Influence of contents rate and dispersion of carbon nanotubes on interfacial adhesion between continuous fiber reinforced thermoplastics and injection resin

Fiber reinforced plastics have been expected as an alternative of metal materials in order to reduce the lightweight of the automotive and the environmental loading. Carbon fiber reinforced thermoplastics (CFRTP) have been studied from the view point of reducing cycle time and recycling of polymer materials. Prepreg compression molding (PCM) enables to provide the excellent mechanical property. However, PCM is difficult to form complex shape. On the other hand, hybrid injection molding (HIM) has attracted attention because HIM makes it possible to form complex shape.
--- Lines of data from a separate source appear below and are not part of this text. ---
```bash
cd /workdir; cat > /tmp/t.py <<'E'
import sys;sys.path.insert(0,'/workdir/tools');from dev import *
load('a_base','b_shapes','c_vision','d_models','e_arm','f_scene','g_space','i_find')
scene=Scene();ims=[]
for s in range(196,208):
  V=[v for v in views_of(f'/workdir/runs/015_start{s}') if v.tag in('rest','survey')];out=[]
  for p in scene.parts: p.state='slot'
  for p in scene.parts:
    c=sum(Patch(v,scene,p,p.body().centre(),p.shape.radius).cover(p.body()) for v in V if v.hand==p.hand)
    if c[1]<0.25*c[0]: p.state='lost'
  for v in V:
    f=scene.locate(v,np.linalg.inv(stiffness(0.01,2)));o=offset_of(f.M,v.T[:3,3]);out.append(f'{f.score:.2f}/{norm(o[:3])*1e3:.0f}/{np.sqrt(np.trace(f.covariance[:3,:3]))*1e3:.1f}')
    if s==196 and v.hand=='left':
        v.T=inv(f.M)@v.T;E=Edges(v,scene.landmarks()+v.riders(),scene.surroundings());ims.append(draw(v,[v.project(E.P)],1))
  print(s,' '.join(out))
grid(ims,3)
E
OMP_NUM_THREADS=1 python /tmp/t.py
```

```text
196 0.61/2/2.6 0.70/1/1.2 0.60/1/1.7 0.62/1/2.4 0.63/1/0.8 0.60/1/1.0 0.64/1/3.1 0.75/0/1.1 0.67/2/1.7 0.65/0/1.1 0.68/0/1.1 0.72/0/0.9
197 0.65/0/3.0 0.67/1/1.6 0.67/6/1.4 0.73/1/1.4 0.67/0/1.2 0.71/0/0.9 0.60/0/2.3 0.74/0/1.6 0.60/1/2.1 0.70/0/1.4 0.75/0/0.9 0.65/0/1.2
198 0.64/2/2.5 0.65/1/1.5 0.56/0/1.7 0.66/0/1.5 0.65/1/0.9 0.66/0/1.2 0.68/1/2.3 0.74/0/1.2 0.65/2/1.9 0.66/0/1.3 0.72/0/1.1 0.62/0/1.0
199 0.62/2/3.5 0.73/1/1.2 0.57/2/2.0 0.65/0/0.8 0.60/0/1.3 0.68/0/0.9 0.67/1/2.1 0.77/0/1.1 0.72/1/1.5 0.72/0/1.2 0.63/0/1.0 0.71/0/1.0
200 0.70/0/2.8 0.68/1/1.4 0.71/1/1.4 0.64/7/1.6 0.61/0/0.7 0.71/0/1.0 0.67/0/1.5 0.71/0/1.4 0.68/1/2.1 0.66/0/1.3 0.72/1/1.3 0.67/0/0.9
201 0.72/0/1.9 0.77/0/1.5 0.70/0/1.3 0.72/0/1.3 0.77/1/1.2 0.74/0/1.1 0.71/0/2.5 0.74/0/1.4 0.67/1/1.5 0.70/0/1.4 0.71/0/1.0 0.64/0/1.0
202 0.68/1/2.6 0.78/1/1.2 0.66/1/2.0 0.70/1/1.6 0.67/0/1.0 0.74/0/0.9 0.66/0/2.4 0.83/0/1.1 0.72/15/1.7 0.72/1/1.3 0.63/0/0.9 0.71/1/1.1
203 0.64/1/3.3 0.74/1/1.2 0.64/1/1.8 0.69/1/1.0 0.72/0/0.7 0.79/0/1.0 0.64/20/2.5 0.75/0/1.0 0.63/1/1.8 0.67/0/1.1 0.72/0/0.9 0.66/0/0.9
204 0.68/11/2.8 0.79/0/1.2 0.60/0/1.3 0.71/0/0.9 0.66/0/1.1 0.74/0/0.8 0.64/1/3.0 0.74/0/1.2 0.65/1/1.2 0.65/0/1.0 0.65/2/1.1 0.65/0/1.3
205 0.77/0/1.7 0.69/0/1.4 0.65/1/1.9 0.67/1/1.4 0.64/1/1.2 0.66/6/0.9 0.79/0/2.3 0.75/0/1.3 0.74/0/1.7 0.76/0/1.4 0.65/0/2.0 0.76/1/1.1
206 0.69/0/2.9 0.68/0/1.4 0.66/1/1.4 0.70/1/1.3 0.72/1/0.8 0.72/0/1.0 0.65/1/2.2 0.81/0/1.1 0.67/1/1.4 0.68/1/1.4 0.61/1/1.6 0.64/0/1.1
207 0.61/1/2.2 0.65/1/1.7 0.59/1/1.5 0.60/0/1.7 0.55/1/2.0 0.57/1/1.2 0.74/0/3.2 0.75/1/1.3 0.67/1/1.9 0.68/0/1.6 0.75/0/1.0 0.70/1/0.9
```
However, the mechanical property of molded parts are affected by the interlaminar shear strength between continuous fiber reinforced thermoplastics and injection molded parts. Some researchers reported interlaminar shear strength improve by use of carbon nanotubes (CNTs). Therefore, we aimed at improving interfacial adhesion by preparing a film with CNT added in matrix and inserting the film at the interface of hybrid injection molded parts. We conducted short beam test on specimens inserted films. When CNT/PP film was used, the interfacial shear strength was improved compared to when no film was used. When the CNT was in the low dispersion state, the interfacial shear strength rose gently up to 1.0 wt% and dropped greatly at 3.0wt%. On the other hand, when the CNT was in the highly dispersed state, the interfacial shear strength rose up to 0.5 wt%, and thereafter dropped. When the CNT content was 1.0 wt%, the CF entered deep into interface at low dispersion. However, the interface was smooth and entry of CF could not be confirmed on the peeled surface at high dispersion. There is an optimum value for the content and dispersibility of CNT in the film.